In "Calculational Design of A Regular Model Checker by Abstract Interpretation" by Patrick Cousot (link), on page 15 it can be seen that to prove the completeness of regular model checking (Definition 12) with respect to model checking (Definition 7), Cousot is trying to prove this proposition in Lemma 15:
$$\{\underline \rho \} \times \mathcal{S}^* [ \mathsf{P}] \subseteq \mathsf{prefix}(\mathcal{S}^r[\mathsf{R}\bullet(?:\mathit{T})^*]) \Rightarrow \mathcal{S}^* [ \mathsf{P}] \subseteq \mathcal{M}[\mathsf{P}]\mathsf{R} $$
I think that the given proof does not prove this proposition, but it proves the reverse of this proposition instead, which has been proved in Lemma 14.
Does anyone agree with me? Or am I getting something wrong here?

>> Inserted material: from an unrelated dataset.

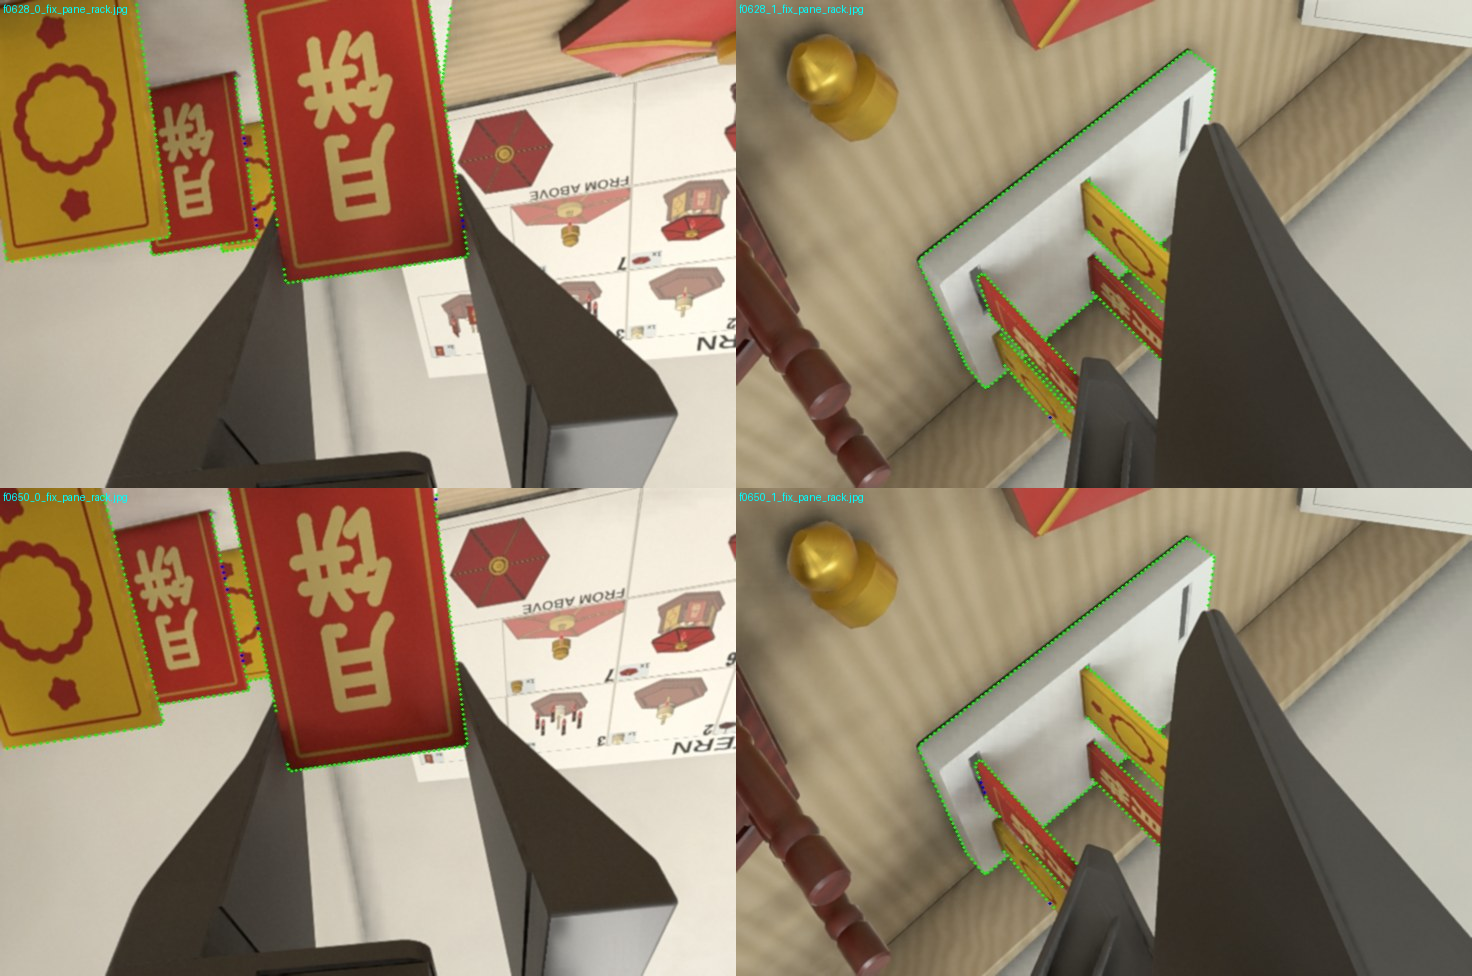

Also, I think that the statement of Lemma 14 is wrong. First, I have not seen the definition of $\mathcal{M}$ that does not take $\underline{\rho}$ (an initial environment) in the paper, and second, if we assume that $\mathcal{M}[\mathsf{P}] \mathsf{R}$ is an abbreviation of $\mathcal{M}[\mathsf{P}] \langle \underline{\rho}, \mathsf{R}\rangle$ (which is defined) then it should be considered that $\mathcal{M}[\mathsf{P}] \langle \underline{\rho}, \mathsf{R}\rangle$ contains $\pi$ (prefix traces) while $\mathsf{prefix}(\mathcal{S}^r [\mathsf{R}\bullet(?:\mathit{T})^*])$ contains $\langle \underline{\rho},\pi \rangle$ (pairs consisting of an initial environment and a prefix trace), so they are not comparable or in other words, the inclusion never holds.